The way it is now it shifts very high RPMs in first and second gear way late (2500-3000 range for shift) but once I am in 3d it proceeds to 4th and to TC lockup. RPMs are lower but still see high maybe ~2800 at 55mph. Zero feel of blow-by with oil filler cap removed, by the way.

So, after adjustment I am out of limp mode; but it still shifts much earlier and smoother with TPS unplugged. Haven't ever felt TC lock with TPS unplugged.

I was told by Black Dog Customs owner that the sensor for the tachometer is different from the RPM sensor. Occasionally my tachometer will drop to zero RPMs going down the road, but there is no change in the engine sound so it is bogus. Most of the time it functions correctly and reads 800rpm idle which seems normal to me.

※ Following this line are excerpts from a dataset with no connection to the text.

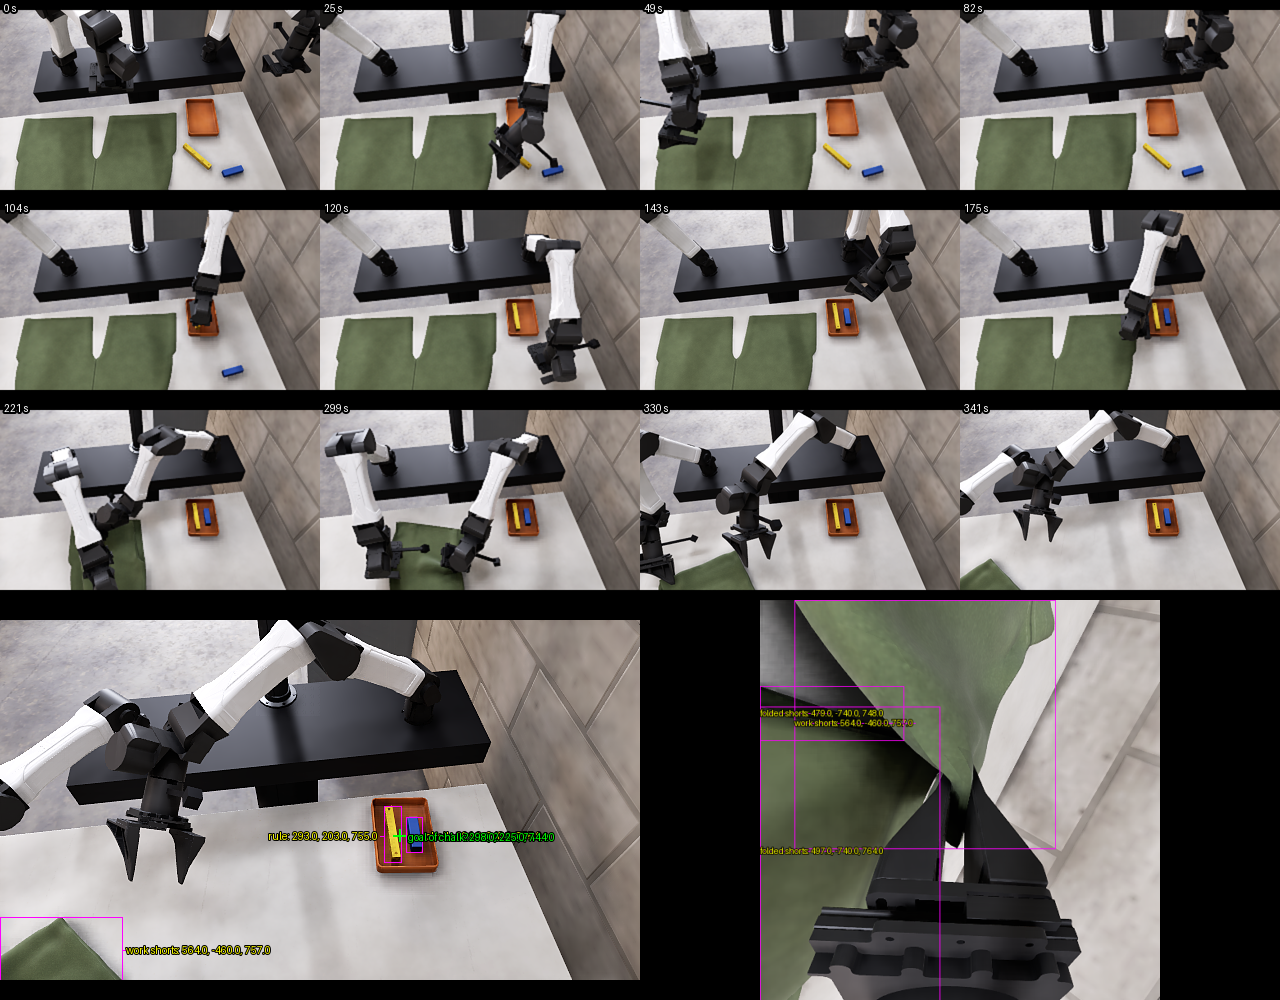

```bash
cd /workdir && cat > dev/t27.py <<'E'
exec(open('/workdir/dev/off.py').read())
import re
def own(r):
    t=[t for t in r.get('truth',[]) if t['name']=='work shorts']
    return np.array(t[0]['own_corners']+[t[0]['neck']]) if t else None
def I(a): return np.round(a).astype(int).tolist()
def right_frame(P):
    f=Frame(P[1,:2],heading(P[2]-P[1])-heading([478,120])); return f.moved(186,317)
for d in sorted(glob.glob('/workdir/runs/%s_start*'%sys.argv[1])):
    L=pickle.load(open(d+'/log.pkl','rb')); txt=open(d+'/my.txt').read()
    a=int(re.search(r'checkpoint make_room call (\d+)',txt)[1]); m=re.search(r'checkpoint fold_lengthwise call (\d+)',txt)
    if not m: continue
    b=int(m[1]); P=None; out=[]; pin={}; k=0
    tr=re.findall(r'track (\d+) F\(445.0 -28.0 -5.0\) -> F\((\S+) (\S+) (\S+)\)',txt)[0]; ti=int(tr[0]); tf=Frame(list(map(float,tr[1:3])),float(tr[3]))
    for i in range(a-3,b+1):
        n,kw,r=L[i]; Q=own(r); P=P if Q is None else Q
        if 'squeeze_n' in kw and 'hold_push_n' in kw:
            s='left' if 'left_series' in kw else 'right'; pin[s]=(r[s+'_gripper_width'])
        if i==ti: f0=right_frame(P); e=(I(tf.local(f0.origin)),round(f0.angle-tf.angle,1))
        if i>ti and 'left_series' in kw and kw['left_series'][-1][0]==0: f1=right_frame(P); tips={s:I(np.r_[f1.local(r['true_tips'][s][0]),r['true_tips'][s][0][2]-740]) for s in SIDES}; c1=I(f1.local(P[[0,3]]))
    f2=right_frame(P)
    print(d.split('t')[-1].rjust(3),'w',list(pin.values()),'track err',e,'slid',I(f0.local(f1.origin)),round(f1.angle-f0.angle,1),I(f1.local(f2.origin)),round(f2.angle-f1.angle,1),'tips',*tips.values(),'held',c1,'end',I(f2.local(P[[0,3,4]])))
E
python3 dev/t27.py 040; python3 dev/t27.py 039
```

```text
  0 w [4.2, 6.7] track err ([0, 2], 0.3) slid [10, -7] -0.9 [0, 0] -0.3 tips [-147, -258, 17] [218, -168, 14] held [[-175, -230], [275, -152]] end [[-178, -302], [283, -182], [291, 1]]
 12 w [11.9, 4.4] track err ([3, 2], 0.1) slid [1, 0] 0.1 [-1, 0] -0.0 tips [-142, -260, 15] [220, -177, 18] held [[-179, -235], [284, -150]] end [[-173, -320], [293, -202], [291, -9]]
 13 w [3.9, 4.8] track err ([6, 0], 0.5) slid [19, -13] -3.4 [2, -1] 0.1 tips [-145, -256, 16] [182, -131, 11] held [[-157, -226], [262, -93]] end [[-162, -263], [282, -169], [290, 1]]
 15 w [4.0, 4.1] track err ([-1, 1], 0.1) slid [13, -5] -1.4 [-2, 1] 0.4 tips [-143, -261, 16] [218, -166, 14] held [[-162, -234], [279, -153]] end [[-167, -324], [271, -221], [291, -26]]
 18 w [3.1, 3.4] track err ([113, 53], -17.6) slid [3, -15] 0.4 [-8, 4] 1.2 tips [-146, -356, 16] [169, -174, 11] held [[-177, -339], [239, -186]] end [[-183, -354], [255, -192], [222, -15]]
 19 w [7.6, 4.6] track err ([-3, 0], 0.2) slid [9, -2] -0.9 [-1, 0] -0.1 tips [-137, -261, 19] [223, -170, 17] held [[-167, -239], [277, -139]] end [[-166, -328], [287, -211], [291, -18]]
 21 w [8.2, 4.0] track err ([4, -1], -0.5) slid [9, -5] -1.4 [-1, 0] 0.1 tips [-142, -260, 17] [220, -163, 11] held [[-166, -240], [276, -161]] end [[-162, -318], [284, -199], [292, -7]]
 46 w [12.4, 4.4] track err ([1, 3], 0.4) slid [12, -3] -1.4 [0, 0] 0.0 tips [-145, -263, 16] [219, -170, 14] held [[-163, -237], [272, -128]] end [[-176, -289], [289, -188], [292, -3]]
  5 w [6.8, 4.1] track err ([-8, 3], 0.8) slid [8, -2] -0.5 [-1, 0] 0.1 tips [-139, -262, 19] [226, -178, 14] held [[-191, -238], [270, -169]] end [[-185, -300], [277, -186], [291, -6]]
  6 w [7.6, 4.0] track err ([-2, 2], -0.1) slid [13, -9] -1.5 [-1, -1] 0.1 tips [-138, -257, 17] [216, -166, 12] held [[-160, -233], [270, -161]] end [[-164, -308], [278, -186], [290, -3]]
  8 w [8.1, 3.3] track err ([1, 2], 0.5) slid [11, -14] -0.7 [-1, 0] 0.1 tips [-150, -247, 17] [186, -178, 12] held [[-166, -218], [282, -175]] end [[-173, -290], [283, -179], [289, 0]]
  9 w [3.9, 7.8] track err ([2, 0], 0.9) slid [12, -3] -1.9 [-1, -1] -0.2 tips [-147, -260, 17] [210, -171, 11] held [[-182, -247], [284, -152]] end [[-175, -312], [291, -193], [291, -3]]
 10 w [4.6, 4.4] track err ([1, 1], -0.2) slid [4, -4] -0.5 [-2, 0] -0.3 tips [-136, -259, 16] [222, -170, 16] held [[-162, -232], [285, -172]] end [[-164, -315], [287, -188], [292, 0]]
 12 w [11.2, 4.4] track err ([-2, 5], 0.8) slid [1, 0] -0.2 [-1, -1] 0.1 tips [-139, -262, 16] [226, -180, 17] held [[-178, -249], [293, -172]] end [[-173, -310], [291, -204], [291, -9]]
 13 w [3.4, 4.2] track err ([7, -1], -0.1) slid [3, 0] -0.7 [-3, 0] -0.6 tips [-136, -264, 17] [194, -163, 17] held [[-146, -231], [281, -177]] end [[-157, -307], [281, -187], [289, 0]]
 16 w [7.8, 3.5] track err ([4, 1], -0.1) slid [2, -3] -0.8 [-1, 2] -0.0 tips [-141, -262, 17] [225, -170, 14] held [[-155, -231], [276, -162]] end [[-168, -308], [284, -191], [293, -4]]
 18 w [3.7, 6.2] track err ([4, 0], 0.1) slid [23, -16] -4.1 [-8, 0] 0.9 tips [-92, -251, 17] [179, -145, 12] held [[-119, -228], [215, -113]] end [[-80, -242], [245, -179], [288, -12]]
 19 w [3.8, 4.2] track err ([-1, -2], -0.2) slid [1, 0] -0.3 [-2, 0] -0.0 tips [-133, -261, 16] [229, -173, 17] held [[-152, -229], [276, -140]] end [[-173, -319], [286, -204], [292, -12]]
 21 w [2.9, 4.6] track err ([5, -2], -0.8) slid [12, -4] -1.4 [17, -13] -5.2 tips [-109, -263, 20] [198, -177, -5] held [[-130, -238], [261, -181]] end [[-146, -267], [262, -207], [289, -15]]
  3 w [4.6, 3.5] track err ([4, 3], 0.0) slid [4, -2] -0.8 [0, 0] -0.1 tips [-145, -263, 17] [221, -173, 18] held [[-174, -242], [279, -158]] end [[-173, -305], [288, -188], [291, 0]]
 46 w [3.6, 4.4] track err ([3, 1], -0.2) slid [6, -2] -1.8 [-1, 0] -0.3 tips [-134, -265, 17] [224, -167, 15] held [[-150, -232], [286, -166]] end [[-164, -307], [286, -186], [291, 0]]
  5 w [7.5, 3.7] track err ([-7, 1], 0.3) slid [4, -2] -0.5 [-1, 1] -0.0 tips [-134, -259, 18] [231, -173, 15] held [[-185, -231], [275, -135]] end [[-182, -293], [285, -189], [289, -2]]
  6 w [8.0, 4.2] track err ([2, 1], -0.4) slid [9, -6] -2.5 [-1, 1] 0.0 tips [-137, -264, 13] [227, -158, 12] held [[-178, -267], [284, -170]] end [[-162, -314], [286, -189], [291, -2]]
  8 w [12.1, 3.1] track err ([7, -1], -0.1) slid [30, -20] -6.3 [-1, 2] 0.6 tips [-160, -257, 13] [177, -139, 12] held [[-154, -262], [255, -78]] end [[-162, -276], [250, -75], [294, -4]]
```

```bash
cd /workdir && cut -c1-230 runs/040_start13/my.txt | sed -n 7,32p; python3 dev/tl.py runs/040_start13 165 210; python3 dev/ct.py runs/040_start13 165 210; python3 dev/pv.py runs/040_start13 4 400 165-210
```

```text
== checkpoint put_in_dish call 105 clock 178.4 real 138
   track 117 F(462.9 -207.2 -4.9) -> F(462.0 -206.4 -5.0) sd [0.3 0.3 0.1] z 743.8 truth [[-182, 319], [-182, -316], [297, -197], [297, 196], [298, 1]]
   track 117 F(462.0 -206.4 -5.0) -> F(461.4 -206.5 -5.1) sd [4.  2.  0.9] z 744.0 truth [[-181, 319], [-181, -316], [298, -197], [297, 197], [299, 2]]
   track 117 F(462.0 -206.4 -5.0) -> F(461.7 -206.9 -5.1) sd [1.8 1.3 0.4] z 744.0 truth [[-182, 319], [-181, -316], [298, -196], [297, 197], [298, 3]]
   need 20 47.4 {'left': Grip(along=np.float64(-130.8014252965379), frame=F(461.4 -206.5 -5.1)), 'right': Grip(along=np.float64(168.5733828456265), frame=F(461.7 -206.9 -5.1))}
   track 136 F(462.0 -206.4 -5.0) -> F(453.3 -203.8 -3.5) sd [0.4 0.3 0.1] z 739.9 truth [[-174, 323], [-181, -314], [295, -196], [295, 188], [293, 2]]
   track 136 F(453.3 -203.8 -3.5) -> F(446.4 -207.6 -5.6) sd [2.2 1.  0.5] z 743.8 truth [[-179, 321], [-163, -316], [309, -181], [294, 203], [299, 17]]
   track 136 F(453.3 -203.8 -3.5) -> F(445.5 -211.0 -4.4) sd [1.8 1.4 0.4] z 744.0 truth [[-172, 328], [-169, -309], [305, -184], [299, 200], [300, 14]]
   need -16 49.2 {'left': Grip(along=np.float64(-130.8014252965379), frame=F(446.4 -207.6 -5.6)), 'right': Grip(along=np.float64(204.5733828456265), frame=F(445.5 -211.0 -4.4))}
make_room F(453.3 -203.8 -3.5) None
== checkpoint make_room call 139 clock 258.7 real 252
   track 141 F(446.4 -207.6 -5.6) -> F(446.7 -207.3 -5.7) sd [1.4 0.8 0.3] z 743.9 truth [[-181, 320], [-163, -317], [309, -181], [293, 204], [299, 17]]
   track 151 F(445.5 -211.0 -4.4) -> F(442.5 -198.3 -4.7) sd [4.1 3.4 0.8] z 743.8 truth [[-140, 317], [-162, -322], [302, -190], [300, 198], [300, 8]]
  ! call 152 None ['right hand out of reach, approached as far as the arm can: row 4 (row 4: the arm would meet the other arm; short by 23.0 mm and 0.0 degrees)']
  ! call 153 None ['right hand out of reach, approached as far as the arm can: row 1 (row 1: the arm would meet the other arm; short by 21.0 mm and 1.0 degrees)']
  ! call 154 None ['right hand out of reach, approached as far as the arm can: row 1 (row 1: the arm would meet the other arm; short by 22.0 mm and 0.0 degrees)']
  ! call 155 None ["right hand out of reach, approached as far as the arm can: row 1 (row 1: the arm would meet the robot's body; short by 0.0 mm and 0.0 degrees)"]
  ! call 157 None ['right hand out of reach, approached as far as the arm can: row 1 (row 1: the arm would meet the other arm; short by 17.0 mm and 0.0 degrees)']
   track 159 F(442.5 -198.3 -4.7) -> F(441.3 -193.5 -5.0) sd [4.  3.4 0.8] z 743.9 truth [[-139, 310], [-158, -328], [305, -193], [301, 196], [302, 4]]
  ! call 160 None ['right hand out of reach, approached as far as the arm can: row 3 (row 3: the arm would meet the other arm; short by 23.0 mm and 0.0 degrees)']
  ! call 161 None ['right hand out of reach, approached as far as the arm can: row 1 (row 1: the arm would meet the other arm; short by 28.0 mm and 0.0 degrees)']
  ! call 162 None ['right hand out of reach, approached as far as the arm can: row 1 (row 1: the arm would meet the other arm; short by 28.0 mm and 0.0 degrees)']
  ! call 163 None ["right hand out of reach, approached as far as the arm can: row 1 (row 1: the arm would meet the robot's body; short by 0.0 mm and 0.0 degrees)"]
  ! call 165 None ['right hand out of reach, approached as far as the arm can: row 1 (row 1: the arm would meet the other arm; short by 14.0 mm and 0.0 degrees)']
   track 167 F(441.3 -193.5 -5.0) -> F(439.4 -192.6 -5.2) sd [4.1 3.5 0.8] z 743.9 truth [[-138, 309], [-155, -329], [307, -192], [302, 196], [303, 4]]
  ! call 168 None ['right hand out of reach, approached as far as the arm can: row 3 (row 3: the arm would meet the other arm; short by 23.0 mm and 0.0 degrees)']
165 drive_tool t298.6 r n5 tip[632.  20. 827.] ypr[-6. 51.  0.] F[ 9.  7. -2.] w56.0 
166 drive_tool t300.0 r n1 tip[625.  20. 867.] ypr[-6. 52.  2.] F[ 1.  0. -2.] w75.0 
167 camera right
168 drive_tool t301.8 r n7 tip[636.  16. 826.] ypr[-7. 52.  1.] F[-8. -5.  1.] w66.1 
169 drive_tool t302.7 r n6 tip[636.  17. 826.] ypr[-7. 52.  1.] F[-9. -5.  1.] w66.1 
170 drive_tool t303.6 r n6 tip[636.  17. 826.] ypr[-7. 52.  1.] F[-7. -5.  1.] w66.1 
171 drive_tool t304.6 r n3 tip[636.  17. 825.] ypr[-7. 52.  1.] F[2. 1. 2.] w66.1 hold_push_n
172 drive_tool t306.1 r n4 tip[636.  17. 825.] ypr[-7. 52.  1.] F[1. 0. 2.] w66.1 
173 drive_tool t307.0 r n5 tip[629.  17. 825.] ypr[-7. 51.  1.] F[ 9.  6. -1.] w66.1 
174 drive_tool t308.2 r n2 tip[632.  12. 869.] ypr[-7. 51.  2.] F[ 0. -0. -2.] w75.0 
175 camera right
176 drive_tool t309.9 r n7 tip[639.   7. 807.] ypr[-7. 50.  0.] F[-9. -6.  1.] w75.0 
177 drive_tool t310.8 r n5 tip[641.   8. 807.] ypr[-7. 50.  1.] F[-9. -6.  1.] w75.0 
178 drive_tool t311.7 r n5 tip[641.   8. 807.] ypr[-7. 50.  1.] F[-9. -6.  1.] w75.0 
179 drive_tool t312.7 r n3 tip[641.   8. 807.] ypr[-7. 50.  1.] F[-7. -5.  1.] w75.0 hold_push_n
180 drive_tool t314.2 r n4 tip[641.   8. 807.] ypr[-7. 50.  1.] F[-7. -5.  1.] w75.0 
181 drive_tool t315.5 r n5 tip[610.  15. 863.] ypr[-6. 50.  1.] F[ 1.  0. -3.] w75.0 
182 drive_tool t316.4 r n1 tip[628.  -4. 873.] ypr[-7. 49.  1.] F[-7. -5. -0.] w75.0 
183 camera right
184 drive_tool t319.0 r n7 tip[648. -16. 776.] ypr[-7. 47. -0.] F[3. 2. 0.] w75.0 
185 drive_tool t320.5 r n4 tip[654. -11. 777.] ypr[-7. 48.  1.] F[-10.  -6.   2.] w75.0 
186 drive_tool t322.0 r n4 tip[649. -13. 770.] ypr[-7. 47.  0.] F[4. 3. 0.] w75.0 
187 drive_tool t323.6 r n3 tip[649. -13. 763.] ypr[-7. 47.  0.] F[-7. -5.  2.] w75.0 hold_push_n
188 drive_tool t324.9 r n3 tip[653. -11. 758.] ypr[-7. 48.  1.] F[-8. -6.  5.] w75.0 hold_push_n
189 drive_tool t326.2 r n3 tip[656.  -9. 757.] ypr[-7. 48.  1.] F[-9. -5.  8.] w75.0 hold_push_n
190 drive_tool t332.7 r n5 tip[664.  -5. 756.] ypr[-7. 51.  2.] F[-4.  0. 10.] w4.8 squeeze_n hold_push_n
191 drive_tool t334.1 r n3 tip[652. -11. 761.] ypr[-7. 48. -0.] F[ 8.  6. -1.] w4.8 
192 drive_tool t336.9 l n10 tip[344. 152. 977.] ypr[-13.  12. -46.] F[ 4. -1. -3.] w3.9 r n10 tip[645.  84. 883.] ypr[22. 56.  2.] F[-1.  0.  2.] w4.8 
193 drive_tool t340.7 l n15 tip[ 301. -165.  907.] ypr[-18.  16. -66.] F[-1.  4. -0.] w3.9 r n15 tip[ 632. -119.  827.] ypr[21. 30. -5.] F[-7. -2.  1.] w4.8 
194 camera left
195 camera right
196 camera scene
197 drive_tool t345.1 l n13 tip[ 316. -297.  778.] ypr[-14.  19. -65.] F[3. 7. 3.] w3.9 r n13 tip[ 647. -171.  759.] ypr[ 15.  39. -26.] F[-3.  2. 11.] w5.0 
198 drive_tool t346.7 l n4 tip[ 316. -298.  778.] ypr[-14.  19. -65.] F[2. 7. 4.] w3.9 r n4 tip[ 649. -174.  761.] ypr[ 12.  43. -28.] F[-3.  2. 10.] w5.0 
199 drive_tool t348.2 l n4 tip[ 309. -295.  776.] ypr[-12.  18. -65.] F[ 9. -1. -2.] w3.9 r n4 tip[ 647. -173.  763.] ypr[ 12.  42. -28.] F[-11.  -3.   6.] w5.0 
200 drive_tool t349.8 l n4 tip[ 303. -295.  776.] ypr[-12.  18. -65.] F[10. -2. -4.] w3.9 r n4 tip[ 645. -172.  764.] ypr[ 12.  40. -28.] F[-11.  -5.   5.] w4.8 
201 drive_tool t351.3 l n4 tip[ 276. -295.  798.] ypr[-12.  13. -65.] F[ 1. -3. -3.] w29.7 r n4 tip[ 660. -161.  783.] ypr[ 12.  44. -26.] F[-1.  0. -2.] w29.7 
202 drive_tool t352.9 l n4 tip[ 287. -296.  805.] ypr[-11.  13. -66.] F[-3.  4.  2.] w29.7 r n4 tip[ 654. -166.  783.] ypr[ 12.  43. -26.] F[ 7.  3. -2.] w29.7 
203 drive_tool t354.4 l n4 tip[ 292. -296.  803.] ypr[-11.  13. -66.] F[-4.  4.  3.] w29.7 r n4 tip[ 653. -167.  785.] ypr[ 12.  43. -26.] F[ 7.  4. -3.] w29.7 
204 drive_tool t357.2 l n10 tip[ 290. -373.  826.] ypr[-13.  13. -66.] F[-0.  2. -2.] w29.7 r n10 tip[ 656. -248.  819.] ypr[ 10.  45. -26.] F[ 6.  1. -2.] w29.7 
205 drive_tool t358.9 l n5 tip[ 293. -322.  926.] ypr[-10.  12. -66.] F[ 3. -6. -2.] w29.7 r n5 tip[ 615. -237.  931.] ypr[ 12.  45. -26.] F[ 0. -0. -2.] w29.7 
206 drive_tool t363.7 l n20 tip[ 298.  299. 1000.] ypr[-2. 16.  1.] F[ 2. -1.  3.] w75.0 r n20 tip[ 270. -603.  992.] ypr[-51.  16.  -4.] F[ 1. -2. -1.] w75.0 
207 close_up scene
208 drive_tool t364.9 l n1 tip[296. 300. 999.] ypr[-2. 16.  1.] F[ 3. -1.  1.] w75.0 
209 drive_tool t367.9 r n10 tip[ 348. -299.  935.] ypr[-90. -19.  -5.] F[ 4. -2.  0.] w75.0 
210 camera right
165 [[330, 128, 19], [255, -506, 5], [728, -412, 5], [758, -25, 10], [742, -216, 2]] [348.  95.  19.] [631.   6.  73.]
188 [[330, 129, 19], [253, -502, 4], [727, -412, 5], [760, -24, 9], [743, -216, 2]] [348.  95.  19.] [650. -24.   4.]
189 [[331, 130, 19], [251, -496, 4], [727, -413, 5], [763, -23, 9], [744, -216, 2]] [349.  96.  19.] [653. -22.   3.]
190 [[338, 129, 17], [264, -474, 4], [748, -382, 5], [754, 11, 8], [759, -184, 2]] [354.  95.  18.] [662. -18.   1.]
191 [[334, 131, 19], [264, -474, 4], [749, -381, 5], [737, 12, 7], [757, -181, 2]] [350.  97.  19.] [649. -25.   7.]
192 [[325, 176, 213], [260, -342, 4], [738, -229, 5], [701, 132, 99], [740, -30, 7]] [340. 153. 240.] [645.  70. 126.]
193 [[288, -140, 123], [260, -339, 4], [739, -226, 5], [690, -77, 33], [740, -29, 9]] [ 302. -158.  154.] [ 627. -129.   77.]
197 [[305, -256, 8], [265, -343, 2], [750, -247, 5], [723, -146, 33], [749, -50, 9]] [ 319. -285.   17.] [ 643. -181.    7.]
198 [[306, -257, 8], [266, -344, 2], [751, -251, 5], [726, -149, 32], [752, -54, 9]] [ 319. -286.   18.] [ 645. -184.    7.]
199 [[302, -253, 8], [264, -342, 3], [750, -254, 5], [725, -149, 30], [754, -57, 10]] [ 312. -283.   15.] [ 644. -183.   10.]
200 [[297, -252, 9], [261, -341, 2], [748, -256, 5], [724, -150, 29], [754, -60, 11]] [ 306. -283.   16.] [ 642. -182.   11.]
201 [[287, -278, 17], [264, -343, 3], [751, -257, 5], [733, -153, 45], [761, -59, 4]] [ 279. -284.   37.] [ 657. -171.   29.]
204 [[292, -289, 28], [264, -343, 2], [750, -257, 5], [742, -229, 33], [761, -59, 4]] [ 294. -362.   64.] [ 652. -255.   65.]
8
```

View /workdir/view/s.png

He was surprised it shifted at all with the TPS unplugged, much less better.
Most of what you buy that is not from one of the recommended dealers is Chicom junk especially electrical parts.
What model truck do you have?
Do you have the 400A alt? (that's where the tach signal comes from)
The higher the voltage is compared to what it should be tells the trans that the throttle is advanced farther (more load etc) than it is so it will shift late, try to fudge it to around .45-.5v at idle while you wait for a real TPS to arrive.
HPG has them on sale.


They only have 2 in stock of the part # 5743243 if that is the one you require.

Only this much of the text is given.